Meestal gebruiken we twee lezingen uit de bijbel: eentje over de leerlingen van Jezus en eentje uit het evangelie. Maar vandaag is het een wegwijzer-viering. Dan kiezen we dikwijls voor een eerste lezing die niet in de bijbel staat.
Het meisje uit het eerste verhaal is nog klein en kan nog niet alles. De man uit het evangelie was doof en kon slecht praten. Zo gaan beide verhalen over iemand met een beperking.
Even was ik geneigd om het verhaal over het meisje ná het evangelie te vertellen, omdat het mij een goed voorbeeld leek van hoe iemand die misschien niet alles kan, toch méér mogelijkheden heeft dan we op het eerste zicht van hem of haar zouden verwachten.
In plaats daarvan vertel ik jullie een derde verhaal, dat ik zelf meemaakte:
Een aantal jaren geleden, toen mijn zonen nog naar de lagere school gingen, zaten er bij hen op school twee blinde jongens. Een van beiden, Wim, zat samen in de klas bij onze Daan.
Ik speelde in die tijd nog regelmatig poppenkast, ook soms op hun school. En Wim kwam ook kijken.
Ik weet niet meer waarover het verhaal ging, maar herinner me nog wel dat Wim achteraf naar de poppen kwam kijken. Dat waren ook de woorden die hij gebruikte: komen kijken.
Hij betastte de poppen één voor één héél aandachtig, alsof hij het verhaal opnieuw voor zijn ogen zag afspelen.
Het was een bijzondere ervaring voor hem, vooral voor mijzelf.
In zekere zin had ik Wim op een andere manier leren kijken. Maar eigenlijk waren vooral mijn ogen open gegaan, toen ik merkte hoe goed zo'n blinde jongen wél kon zien.
Het is vandaag de laatste dag van de Paralympische Spelen in Tokio. Dat zijn de Olympische Spelen voor mensen met een beperking. Gisteren was in het nieuws dat de atleten die op deze spelen een medaille winnen, niet dezelfde vergoeding krijgen als de kampioenen op de échte Olympische Spelen. Ze verdienen evenveel respect, zei de minister van Gelijke Kansen.
In de meeste kerken wordt vandaag, in plaats van het verhaal over het kleine meisje met haar wereldpuzzel, een stukje gelezen uit de brief van Jakobus (Jakobus 2, 1-5).
Jakobus, wie is dat dan weer? De apostel Jacobus was een zeer trouwe volgeling van Jezus, die ook wel de broer van Jezus werd genoemd.

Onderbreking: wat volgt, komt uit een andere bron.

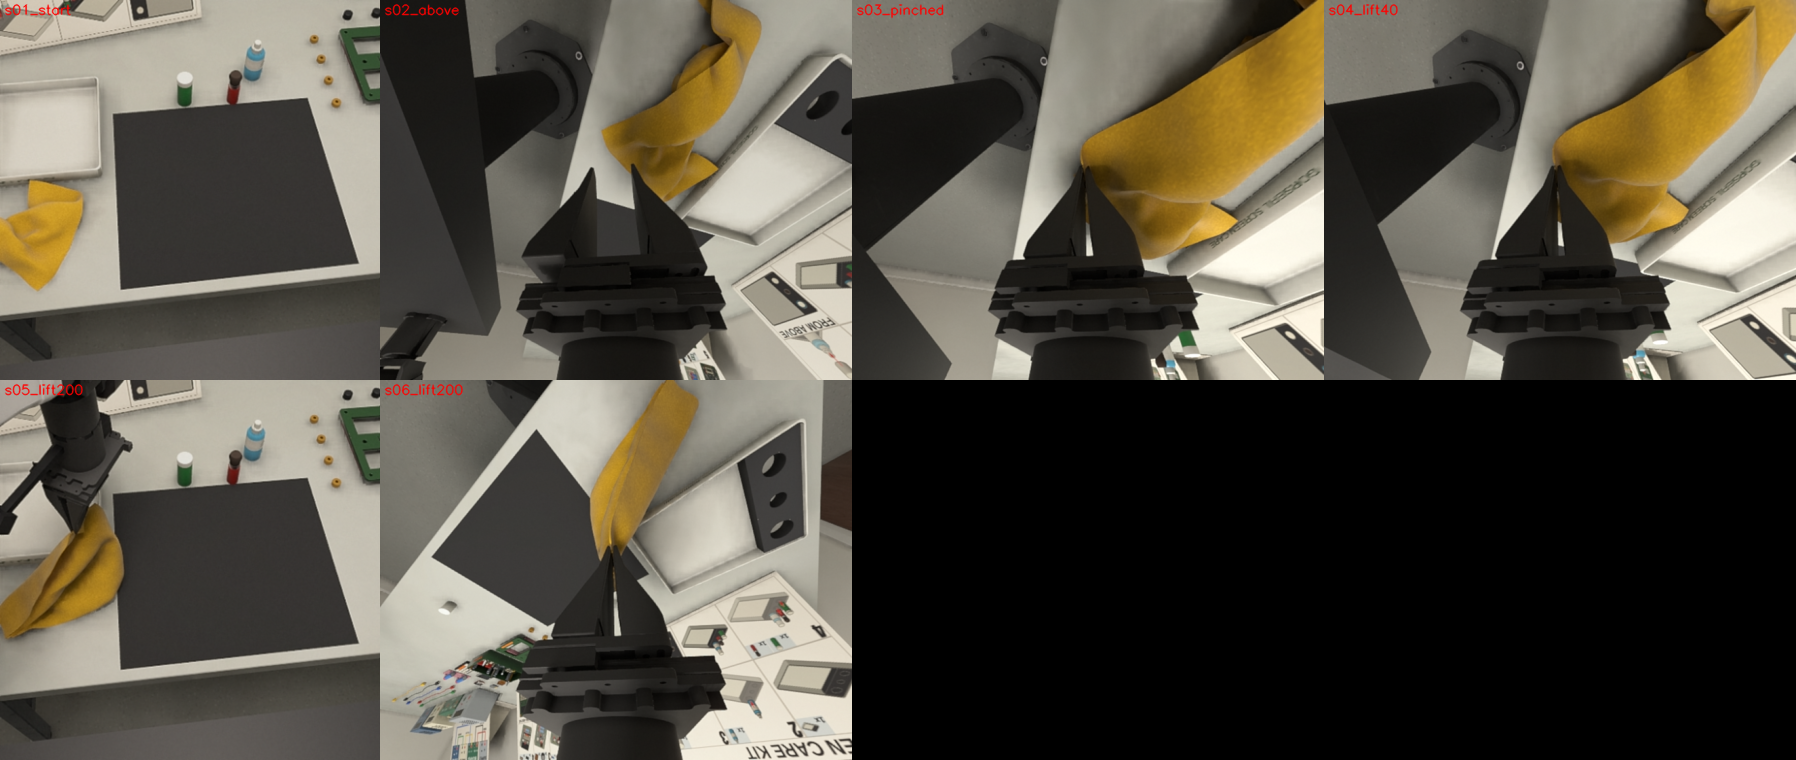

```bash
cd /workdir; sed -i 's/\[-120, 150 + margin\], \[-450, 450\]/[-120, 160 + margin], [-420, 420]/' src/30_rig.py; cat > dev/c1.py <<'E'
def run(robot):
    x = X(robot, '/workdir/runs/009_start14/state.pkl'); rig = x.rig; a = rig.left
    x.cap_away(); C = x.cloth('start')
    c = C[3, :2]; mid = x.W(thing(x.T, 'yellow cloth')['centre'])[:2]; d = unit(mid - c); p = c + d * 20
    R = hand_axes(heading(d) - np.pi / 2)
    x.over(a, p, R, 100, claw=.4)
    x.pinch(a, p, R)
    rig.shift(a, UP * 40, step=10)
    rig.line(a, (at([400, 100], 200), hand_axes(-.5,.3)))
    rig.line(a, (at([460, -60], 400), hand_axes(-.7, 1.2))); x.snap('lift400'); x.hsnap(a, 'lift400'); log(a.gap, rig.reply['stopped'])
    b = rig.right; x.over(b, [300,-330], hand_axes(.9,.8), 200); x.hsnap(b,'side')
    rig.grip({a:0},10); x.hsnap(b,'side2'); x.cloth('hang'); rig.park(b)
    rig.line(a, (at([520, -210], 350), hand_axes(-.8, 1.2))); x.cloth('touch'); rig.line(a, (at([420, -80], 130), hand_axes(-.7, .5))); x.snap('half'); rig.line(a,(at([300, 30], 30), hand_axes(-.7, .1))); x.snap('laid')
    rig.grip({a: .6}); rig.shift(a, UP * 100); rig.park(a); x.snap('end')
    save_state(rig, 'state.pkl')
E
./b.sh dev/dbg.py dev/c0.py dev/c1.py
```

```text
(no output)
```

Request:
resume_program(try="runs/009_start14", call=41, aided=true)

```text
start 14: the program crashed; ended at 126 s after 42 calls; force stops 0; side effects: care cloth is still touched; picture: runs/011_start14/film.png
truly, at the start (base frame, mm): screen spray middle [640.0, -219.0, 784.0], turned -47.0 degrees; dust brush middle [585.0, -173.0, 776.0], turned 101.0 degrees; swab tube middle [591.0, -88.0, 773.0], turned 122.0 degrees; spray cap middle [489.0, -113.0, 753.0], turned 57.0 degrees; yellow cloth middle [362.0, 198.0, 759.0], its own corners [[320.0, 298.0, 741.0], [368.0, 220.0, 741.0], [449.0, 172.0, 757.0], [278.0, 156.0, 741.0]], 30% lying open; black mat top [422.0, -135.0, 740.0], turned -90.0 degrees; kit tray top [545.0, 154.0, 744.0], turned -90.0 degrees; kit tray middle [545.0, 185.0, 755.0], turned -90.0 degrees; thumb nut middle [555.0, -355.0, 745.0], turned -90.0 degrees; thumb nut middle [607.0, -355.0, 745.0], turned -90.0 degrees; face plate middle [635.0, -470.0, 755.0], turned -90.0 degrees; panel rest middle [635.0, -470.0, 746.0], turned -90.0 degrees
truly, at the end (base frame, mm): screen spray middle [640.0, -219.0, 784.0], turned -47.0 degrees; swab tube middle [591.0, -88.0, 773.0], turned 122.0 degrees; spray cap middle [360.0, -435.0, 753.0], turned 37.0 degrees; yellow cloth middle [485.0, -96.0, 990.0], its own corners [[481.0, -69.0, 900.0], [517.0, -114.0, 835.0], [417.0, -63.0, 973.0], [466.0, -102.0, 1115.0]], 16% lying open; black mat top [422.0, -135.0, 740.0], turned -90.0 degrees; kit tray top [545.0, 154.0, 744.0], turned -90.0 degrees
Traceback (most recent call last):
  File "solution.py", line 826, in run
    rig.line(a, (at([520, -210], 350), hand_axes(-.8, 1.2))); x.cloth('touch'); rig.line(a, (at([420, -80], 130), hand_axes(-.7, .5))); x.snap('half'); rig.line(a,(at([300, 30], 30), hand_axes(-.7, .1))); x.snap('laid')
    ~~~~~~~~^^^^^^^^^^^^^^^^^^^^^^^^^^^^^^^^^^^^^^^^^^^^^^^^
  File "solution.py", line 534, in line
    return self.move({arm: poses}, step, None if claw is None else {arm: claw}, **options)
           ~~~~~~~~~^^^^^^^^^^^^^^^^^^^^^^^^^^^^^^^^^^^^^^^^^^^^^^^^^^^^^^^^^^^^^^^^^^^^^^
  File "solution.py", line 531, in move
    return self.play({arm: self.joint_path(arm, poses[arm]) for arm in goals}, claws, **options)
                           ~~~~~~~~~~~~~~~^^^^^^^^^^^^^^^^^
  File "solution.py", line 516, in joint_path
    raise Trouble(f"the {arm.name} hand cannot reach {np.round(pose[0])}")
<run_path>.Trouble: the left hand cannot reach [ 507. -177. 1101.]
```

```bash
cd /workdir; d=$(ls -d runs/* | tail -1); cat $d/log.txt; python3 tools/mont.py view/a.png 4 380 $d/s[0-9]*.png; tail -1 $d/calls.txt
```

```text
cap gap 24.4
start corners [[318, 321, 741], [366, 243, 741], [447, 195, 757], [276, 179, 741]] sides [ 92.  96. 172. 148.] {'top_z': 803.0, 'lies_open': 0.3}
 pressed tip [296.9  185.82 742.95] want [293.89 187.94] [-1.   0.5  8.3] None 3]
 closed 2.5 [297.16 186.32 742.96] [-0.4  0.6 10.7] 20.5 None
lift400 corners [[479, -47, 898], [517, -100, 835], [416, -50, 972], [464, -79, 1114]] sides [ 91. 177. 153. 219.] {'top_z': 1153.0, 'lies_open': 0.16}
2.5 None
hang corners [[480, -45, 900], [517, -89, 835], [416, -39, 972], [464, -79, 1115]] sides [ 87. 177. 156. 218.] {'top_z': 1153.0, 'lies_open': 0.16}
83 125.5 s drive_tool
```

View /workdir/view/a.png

Hij legde met een voorbeeld uit hoe de leerlingen van Jezus met de mensen moeten omgaan:
Veronderstel, zo schrijft hij, dat jullie als christenen bij elkaar zijn, en dat er dan twee mensen binnenkomen. De één is een rijke man, met een mooie mantel aan en met gouden ringen aan zijn vingers. De ander is arm en draagt vieze, oude kleren.
Stel dat jullie dan die rijke man met veel respect behandelen, en zeggen: Kijk, hier is een mooie plaats voor u. Gaat u alstublieft zitten. Maar dat jullie tegen die arme man zeggen: Blijf jij maar staan, of ga maar op de grond zitten.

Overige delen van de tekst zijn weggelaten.